THIS poem was written by Mr. Read, a few days after the news reached Cincinnati of the brutal murder of General Robert McCook, who was shot by guerrillas, while sick and travelling, in Kentucky. It was a master-stroke of artistic effect and poetic inspiration which prompted Mr. Read to seize on the oath of the ghost in Hamlet and apply it to the sons of the men who have fought, bled, and died for our country.

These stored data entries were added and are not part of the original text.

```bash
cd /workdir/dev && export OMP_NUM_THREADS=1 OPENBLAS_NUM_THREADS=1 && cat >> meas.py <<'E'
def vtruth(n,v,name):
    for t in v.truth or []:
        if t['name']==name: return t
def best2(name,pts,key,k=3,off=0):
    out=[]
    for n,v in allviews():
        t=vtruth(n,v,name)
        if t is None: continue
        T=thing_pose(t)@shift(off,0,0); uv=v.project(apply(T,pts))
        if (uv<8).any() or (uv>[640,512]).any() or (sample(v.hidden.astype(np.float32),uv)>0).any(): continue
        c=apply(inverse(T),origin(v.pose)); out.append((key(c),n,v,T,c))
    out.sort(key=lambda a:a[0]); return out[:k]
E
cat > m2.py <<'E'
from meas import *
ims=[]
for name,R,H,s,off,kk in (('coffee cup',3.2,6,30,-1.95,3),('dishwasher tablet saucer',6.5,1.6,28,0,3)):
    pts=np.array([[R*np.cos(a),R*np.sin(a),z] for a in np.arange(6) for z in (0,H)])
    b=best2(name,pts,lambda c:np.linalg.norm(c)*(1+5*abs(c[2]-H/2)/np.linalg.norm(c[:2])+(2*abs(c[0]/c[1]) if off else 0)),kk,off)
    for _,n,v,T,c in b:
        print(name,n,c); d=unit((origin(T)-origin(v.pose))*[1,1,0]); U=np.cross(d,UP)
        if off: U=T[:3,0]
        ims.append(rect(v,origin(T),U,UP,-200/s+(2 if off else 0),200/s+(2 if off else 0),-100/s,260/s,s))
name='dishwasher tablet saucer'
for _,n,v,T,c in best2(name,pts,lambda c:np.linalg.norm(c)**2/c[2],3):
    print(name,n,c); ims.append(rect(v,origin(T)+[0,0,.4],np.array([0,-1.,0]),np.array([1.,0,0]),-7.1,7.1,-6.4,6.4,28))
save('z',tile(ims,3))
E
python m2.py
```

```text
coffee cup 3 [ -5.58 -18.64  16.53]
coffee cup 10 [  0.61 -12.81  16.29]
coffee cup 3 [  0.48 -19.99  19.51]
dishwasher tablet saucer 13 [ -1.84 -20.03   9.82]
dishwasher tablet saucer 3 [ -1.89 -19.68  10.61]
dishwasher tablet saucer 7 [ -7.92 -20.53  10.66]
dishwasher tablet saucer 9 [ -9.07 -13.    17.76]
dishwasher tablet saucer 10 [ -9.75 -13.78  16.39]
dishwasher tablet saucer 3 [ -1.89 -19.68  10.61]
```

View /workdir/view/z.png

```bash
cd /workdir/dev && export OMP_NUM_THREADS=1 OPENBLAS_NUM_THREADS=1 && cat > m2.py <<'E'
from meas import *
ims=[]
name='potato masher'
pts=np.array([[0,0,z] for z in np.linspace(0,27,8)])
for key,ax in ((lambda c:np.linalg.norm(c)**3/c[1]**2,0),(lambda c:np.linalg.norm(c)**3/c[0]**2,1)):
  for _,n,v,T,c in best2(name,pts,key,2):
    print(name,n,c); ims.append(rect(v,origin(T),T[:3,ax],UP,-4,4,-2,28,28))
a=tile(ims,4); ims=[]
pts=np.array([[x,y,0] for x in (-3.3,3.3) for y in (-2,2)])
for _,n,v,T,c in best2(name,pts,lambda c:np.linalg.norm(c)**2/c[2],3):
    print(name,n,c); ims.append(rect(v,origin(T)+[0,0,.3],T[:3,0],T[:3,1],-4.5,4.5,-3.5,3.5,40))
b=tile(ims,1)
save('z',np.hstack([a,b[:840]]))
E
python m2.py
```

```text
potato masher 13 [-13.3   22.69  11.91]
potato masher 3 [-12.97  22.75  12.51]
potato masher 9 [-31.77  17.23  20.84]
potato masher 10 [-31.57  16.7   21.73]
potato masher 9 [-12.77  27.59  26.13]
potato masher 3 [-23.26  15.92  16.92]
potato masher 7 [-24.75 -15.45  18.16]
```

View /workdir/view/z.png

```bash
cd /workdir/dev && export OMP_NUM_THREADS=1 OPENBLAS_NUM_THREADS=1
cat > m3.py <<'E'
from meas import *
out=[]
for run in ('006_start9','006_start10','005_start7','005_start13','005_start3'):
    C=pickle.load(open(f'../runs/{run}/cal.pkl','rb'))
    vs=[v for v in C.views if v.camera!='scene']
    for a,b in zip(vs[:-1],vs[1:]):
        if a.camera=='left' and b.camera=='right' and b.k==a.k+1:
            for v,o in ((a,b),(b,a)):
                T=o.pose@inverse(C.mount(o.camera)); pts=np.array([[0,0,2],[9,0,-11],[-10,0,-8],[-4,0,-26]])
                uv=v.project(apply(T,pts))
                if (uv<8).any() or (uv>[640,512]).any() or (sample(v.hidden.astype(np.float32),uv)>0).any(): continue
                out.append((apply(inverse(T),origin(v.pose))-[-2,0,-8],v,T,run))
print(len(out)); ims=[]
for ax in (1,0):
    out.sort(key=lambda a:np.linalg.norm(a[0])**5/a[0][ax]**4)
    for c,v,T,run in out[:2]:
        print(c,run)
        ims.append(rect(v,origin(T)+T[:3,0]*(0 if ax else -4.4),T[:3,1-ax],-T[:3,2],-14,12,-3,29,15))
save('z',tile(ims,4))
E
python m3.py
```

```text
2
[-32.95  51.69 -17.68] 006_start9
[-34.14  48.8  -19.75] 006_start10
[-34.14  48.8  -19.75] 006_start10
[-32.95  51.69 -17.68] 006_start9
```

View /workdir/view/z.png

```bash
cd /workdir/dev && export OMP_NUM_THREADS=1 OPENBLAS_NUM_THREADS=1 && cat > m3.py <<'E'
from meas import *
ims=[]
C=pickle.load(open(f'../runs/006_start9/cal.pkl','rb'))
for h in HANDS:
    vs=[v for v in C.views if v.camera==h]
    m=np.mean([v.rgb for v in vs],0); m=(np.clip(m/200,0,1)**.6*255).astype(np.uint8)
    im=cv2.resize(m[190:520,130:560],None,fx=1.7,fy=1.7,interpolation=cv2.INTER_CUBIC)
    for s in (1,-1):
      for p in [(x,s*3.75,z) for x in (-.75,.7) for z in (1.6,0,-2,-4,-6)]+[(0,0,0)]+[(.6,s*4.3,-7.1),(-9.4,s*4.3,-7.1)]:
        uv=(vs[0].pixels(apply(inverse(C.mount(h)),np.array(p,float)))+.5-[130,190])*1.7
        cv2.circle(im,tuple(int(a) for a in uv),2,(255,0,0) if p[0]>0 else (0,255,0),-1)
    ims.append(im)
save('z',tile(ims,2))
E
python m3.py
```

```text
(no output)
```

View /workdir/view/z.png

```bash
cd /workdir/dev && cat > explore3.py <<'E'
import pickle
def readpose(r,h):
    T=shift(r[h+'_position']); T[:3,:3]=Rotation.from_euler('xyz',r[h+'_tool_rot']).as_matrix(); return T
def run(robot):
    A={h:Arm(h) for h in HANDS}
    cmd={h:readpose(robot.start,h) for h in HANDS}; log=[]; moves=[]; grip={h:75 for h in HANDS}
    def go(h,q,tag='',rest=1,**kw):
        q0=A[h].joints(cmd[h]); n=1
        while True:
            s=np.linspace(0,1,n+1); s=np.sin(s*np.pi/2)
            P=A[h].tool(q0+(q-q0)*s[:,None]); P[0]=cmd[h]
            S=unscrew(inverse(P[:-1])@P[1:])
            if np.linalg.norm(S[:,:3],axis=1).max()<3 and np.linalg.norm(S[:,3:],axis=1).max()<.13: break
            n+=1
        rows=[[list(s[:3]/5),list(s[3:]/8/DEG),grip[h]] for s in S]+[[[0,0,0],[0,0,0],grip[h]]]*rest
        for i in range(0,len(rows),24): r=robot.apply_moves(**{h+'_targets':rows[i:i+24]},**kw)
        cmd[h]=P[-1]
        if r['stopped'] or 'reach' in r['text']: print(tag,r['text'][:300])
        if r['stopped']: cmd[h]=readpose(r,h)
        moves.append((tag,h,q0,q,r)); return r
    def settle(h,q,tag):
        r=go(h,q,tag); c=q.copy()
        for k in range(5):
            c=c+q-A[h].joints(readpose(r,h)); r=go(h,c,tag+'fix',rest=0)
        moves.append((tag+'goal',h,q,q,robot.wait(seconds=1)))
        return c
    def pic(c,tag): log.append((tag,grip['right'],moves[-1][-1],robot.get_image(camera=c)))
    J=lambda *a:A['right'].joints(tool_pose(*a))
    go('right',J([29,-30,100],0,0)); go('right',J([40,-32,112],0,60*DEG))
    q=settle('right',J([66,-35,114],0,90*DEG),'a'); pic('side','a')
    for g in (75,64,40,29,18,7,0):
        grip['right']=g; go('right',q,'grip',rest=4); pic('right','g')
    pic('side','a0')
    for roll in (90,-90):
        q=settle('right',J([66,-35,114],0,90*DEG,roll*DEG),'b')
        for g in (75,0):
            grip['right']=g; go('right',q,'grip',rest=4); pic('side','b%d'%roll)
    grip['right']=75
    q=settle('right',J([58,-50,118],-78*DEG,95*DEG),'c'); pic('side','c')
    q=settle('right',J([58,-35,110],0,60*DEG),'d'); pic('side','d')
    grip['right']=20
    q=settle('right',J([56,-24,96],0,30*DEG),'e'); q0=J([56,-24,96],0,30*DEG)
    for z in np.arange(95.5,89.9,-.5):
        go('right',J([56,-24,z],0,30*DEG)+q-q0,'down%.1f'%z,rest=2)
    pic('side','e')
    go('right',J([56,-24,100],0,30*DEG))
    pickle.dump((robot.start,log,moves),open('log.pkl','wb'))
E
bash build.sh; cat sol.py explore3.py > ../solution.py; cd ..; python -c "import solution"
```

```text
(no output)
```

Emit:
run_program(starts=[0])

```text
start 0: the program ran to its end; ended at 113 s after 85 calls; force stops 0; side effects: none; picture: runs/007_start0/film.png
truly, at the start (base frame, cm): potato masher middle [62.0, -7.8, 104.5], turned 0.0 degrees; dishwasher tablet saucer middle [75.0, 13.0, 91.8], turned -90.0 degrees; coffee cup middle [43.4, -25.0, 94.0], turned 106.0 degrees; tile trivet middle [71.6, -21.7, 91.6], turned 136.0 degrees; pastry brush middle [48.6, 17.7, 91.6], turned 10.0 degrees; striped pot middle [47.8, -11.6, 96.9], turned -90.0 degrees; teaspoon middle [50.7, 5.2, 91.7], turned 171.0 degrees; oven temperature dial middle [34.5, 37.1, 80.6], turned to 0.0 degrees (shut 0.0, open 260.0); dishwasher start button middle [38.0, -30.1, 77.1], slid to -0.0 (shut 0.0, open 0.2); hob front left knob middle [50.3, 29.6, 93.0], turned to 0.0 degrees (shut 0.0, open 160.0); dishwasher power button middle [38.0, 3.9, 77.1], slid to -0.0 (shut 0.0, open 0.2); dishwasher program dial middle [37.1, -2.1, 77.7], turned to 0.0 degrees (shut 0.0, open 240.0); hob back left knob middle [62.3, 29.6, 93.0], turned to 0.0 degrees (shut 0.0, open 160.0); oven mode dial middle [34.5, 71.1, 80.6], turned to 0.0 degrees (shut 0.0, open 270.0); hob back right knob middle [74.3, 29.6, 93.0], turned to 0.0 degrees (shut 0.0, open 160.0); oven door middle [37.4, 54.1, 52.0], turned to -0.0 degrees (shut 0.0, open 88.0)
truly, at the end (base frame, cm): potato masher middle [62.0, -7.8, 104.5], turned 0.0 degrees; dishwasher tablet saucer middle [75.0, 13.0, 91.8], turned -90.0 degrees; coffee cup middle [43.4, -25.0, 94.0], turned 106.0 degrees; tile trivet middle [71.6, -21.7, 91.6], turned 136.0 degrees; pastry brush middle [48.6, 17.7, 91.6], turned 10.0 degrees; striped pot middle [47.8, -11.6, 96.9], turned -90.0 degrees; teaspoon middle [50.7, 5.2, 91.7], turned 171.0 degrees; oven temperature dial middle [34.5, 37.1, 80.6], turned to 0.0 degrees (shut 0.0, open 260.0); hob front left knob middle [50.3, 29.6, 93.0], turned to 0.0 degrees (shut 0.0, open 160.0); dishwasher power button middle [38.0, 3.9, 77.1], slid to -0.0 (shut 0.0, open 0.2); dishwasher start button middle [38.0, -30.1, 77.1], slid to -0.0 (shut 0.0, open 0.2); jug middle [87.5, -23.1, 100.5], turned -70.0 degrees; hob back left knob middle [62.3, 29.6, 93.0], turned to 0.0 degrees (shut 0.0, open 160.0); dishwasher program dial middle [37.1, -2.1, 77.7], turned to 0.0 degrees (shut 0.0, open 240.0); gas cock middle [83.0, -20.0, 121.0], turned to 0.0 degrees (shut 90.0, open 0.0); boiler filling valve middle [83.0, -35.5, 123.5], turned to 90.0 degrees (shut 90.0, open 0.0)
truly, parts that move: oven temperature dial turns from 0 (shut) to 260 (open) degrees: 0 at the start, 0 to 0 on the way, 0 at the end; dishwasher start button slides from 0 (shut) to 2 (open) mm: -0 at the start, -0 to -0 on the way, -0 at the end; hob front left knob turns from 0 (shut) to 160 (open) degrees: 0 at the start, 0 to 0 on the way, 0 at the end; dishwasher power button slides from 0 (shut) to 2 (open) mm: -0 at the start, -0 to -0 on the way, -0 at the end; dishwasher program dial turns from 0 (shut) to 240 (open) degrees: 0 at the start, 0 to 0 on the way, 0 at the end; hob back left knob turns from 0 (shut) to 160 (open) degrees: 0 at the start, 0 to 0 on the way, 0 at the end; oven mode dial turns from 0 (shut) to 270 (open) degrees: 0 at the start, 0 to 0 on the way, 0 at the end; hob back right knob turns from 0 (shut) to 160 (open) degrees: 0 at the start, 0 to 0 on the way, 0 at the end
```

Apart from the general merits of the poem, the appeal of the poet to the heroes of the past, and their answer, is intensely affecting, and reflects the highest credit upon one of the first lyrical writers of the age. I cannot refrain from referring to an exhibition of the grand and imposing effect of the recitation of this poem, under circumstances everyway calculated to test its power as an agent in arousing the sensibilities of those who are sometimes rendered, by frequent contact with violence, indifferent to the appeals of poetic imagery and inspired numbers.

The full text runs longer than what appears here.